自社のセキュリティ要件を明確に把握した上で、CASBとSASEの選択が可能です。SASEはネットワークセキュリティレベルの詳細な可視性を提供しますが、CASBはSaaSアプリケーションとクラウドリソースに限定されます。基本的な脅威対策のみを求め、組織のコンプライアンス状況を改善したい場合は、CASBが適切な選択です。また、コストが低く、設定時間や投資もあまり必要としません。
CASBとSASEの比較において、SASEはより強力で包括的であり、より高い可視性とセキュリティカバレッジを提供します。CASBの代替としてSASEを選択するか、ゼロトラストネットワークアクセス(ZTNA)、クラウドセキュリティアクセスブローカー(CASB)サービスを導入し、ソフトウェア定義WAN(SD-WAN)を組織全体のファイアウォールと統合する必要がある場合にもSASEを選択できます。
SASEとCASBの両方が組織にもたらすメリットとは?
両者は包括的なセキュリティ対策を採用することで組織に利益をもたらします。CASBでカバーできない部分はSASEが補い、その逆も同様です。SASEはリモートワーカーのセキュリティを強化し、CASBは様々な資産やクラウドベースのサービスへのアクセスを制御します。CASBとSASEは連携して、マルウェア、ランサムウェア、フィッシング、ソーシャルエンジニアリングなどの攻撃やその他の脅威を防止・検知します。
CASBが組織にもたらすメリット:
- クラウドデータの可視性、制御性、セキュリティを強化します。
- 規制要件への準拠を確保し、データ侵害から保護します。
- クラウドベースのアプリケーションに対するセキュリティポリシーを適用します。
- データ流出の監視と検知。
SASEが組織にもたらすメリット:
- クラウドベースのアプリケーションやリソースへの安全かつシームレスなアクセスを提供します。
- 脅威や脆弱性から保護します。
- ユーザー体験と生産性の向上。
- あらゆるデバイスから、あらゆる場所にあるアプリケーション、データ、ネットワークへの安全なアクセスを提供する単一のクラウドネイティブセキュリティプラットフォームを提供。
結論
多くの企業は、CASBとSASEのどちらを選ぶべきか判断が難しいことを認識していますが、いずれかの選択を迫られることになります。CASBは、厳格なクラウドベースのアクセスセキュリティ対策を適用することで、標準的なセキュリティ慣行、ポリシー、コンプライアンスの維持を支援します。SASEはCASBツールのセキュリティアクセス機能に加え、ゼロトラストセキュリティと追加のセキュリティ対策を提供します。CASBとSASEが提供できる保護範囲に制限はなく、高い拡張性を備えています。本ブログがCASBとSASEの選択判断の一助となれば幸いです。
"FAQs
CASBとSASEのどちらか一方を選択することはできません。最適なスケーラビリティと企業の俊敏性を実現するには、両方が必要です。SASEはネットワーク負荷のスケーリングと増加する需要への対応を可能にします。これにより、ユーザーは保護された状態を維持し、安全なリモートワークを実践するために必要な帯域幅を確保できます。一方、CASBとSASEを比較すると、SASEは優れたセキュリティ機能と継続的なアラートを提供し、チームが高度な脅威を軽減する力を与えます。CASBはSASEソリューションに組み込まれており、ネットワークセキュリティをカバーしません。そのため、不完全なセキュリティソリューションであるCASBでSASEを置き換えることはできません。

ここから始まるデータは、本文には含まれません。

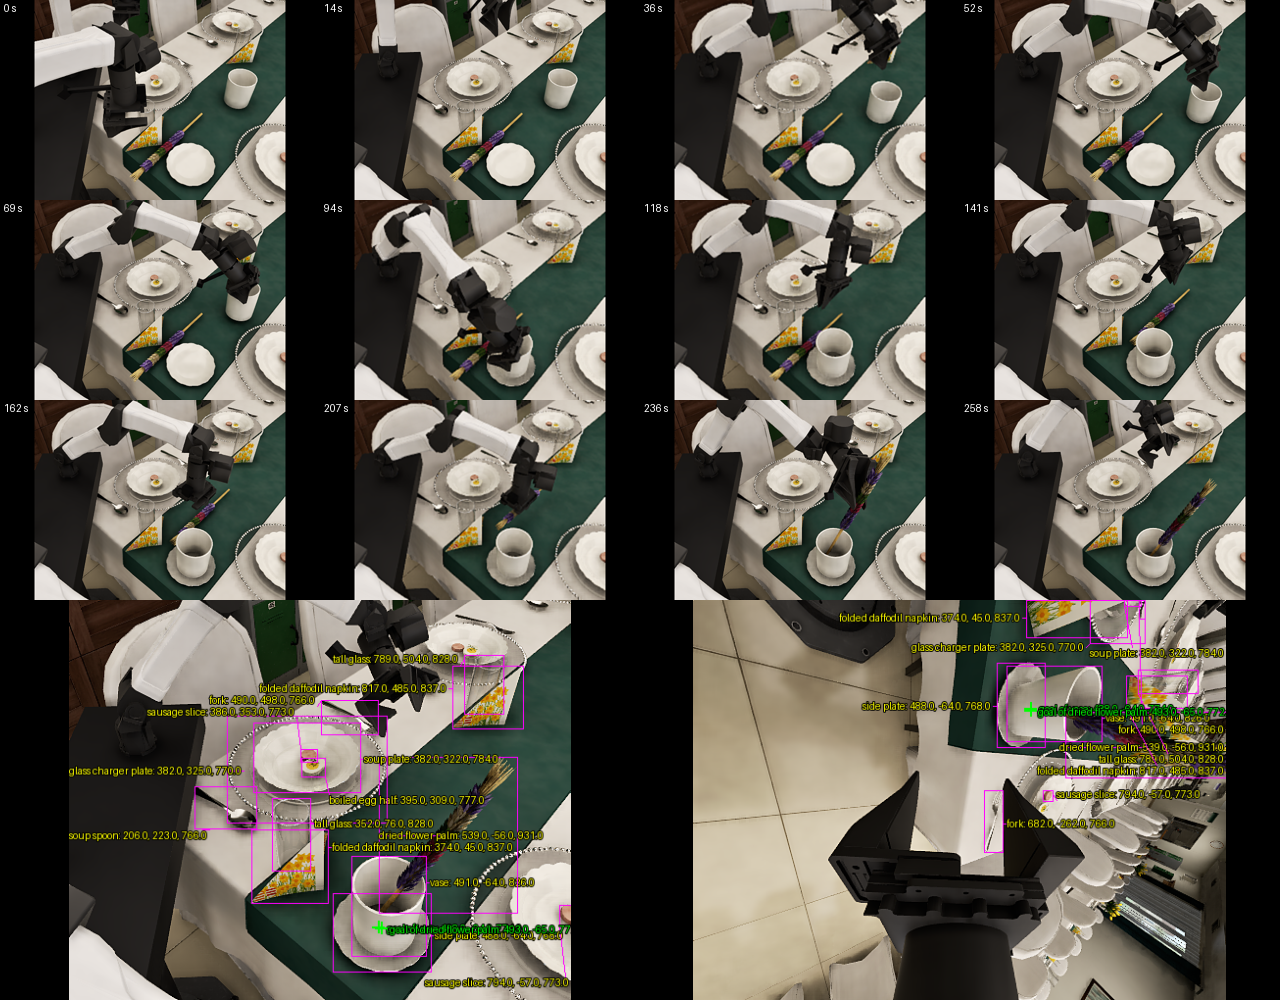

"必ずしもそうではありません。CASBはIaaSやPaaS環境ともシームレスに連携可能です。CASBとSASEの比較において、CASBツールはデプロイメントモデルに関わらず、ストレージ、データベース、APIなどのクラウドリソースへのアクセスを監視・制御できます。
"ZTNAはアプリケーションアクセスに焦点を当てているのに対し、SASEとCASBはクラウドベースのリソースやデータへのアクセスを保護します。ZTNAはまた、アクセス権限を付与する前に、ネットワーク上のデバイスのセキュリティ状態を識別・検証します。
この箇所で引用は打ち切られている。